Der gesamte Vorgang spottet in der Tat jeglicher Beschreibung. Womit, um dem Recht ausdrücklich zu seinen Zeilen zu verhelfen, mit Tat der Sachverhalt gemeint ist, nicht aber eine Straftat behauptet wird, denn für Hochegger und Meischberger gilt die Unschuldsvermutung. Und vielleicht können sie ihr Verhalten plausibel erläutern und so, wenn auch nur im Zweifel, unbescholtene Personen bleiben.

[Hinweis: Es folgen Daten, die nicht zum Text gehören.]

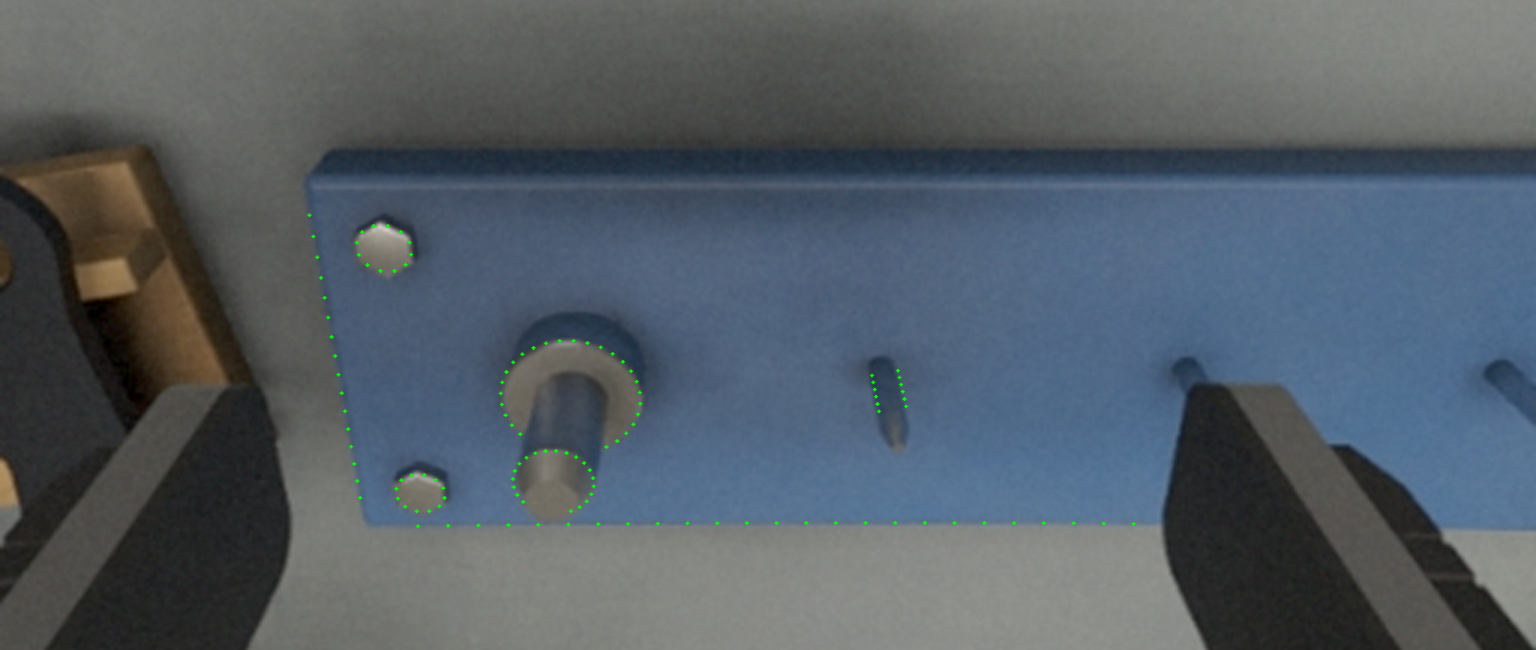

Wir wollen zudem noch nicht an ihrer Ehrenhaftigkeit zweifeln, selbst wenn Meischberger schon einmal wegen Anstiftung zur Steuerhinterziehung verurteilt wurde, weswegen er Ende der Neunziger sein FPÖ-Nationalratsmandat zurücklegte. Eigentlich, so meint man, müsste er um das Steuerwesen daher doch irgendwie Bescheid gewusst haben.

Was bleibt? Ein hoher Betrag wurde für eine schwer erkennbare Tätigkeit bezahlt und an der Steuer vorbei bezogen. Und das im öffentlichen Raum, im Rahmen einer Verkaufsaktion der Republik, unter den Augen des Finanzministers, unter Beteiligung von Geschäftsführern. Sie alle müssten doch, so vermeint man, Personen sein, die den rechtlich geschützten Werten besonders verbunden sind.

Einige der skizzierten Vorgänge und Verhaltensweisen werfen Fragen nach der Moral und der Ethik der handelnden Personen auf. Sollten Gelder ohne entsprechende Leistungen und ohne korrekte Versteuerung bezogen worden sein, hat es daran schwerwiegend gefehlt. Es wird gegebenenfalls an allen Beteiligen liegen, das laut und deutlich klarzustellen.